Graybill, Andrew R. The Red and The White: A Family Saga of The American West, Liveright Corporation (W.W. Norton), New York, 2013 (338pp.$28.95)
Malcolm Clarke ranched on Prickly Pear Creek, south of Helena, where he ran cattle and lived with his wife, a Piegan Blackfoot Indian named Cutting Off Head Woman, whom Clarke had married while a factor for the American Fur Company working out of Fort Benton on the Missouri River. Also on the ranch in August, 1869, were Clarke’s son Horace and daughter Helen, both Metis, or “mixed breeds”, who lived in a bifurcated world suspended between the White and Piegan worlds of frontier Montana. Malcolm Clarke was a successful and famous fur trader. He was recognized as a “friend” to the Indians. But he also had a temper and was known for his numerous violent encounters. One of those encounters was with a young Piegan named Pete Owl Child, who had his own violent streak caused by anger at increasing White encroachment on Blackfeet land, Piegan grievances against Clarke’s company, and the cultural despair common to many younger Blackfeet warriors.

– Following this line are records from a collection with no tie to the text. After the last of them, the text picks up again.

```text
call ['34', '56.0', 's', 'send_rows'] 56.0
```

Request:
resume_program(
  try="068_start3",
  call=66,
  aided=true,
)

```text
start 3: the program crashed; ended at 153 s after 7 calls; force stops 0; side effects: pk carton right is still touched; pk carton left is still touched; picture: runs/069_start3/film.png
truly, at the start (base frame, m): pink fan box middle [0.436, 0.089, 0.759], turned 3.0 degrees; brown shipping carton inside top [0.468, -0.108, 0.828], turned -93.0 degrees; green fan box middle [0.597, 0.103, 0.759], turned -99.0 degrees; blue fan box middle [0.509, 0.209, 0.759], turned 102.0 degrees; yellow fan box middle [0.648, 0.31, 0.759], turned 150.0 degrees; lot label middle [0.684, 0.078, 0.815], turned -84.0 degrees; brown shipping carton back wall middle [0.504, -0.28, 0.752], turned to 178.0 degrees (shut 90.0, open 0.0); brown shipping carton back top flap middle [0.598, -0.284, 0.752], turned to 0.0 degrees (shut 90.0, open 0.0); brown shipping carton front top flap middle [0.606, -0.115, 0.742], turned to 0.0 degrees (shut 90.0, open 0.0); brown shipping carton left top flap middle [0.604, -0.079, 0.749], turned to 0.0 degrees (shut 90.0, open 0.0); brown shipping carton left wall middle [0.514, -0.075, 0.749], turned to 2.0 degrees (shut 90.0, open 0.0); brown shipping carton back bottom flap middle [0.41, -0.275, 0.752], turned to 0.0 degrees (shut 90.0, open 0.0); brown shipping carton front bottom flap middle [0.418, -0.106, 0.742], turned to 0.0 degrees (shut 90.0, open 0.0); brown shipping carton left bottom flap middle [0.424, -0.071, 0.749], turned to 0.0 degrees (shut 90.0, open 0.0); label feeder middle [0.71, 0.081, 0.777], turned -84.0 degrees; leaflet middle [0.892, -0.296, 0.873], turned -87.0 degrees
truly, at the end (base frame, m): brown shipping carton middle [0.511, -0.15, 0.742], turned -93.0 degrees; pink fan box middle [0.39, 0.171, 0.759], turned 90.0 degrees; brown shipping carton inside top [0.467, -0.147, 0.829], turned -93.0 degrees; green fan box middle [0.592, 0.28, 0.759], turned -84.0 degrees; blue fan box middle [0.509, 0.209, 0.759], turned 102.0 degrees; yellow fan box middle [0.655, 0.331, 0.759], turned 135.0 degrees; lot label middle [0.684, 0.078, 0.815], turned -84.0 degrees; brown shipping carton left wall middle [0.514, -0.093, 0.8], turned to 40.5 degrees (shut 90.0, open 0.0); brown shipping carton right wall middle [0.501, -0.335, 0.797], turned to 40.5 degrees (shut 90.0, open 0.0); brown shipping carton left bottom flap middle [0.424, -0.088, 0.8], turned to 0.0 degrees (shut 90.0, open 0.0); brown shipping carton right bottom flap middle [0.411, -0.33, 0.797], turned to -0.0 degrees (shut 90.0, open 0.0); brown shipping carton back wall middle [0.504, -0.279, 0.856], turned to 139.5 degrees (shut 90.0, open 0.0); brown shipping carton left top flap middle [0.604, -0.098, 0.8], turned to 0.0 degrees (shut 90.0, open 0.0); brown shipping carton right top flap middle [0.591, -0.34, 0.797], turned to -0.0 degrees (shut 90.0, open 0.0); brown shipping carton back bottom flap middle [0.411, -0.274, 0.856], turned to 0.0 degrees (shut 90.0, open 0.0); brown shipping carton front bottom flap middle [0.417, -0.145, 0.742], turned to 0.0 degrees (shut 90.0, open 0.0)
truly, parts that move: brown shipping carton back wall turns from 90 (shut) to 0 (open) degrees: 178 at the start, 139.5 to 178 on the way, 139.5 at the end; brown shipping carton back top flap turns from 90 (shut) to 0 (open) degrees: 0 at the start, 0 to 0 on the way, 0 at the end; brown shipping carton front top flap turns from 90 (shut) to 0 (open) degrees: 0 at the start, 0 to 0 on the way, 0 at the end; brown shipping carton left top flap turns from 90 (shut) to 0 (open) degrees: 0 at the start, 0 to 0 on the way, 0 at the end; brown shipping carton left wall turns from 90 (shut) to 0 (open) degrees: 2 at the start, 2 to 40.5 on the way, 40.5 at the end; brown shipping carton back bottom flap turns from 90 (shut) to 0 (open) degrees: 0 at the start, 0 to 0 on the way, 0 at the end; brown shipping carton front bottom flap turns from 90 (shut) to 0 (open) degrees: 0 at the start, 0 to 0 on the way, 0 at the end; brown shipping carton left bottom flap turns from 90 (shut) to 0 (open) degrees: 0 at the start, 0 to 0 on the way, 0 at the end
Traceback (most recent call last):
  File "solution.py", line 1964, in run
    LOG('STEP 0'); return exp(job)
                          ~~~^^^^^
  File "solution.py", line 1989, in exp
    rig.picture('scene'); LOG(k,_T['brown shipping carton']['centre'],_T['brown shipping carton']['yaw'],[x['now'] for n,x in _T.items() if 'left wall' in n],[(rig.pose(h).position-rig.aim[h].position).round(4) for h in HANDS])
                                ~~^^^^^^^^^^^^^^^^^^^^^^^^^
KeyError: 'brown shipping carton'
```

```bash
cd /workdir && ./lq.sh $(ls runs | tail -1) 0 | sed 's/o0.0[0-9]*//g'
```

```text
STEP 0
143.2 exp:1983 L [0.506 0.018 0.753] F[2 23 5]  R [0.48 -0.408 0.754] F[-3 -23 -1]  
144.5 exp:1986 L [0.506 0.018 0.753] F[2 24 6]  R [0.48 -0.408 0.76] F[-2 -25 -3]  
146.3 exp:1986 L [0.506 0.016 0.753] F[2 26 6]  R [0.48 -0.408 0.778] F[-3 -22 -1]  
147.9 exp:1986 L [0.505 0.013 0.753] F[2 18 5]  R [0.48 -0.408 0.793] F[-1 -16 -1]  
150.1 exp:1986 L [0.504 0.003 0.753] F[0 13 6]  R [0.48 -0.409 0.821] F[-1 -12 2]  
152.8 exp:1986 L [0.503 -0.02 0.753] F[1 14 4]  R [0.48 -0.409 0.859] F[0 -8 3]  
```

Pete Owl Child was a cousin to Horace and Helen and his father was brother to Clarke’s wife. These facts make Malcolm Clarke’s murder by Pete Owl Child and his small raiding party one day in mid-August 1869 particularly grim. Though shot in the face, Horace survived.
Andrew R. Graybill’s new book, The Red and the White is a beautifully written and carefully researched account of the facts leading up to what is now known as the Marias Massacre in which more than 200 peaceful Piegans were killed by 400 heavily armed soldiers of the U.S. Second Cavalry before dawn on a cold winter day in January, 1870. Among the armed men was Horace Clarke, half Piegan.
Sanctioned by the infamous Indian Killer William Sherman, the cavalry assembled under the command of Major Eugene Baker, an infamous drunkard. Riding against Mountain Chief’s Blackfeet band, Major Baker’s force paused at dawn on a bluff overlooking the Big Bend of the Marias River and saw a slumbering encampment. Unfortunately, the encampment was that of Heavy Runner’s people, mostly women and old men, whose loyalty was strictly to the Great Father in Washington. Baker was under orders to avoid conflict with Heavy Runner, but he attacked anyway and four hours later two hundred Indians were dead, many wounded, the camp burned, and survivors, including children, taken away. Mountains Chief’s band, camped a few miles downriver, escaped.
Graybill, a professor of history and director of the William P. Clements Center for Southwest Studies at SMU, has written a gripping Western saga. But more, he has plumbed the depth of racial and generational conflict by means of previously unexamined archival material and interviews with descendants on both sides. The Red and the White examines the fur trade, alcohol, disease, and racial attitudes, all within the larger context of Western history and the Clarke family saga which includes a look at the lives of Helen, Horace and their heirs. The book is beautifully made, stocked with both vintage and original photographs, and contains a superb bibliography.
Western history buffs and general readers alike cannot fail to profit from a careful reading of its pages—dramatic, heartbreaking and wise. Major Baker, disgraced, died drunk and penniless.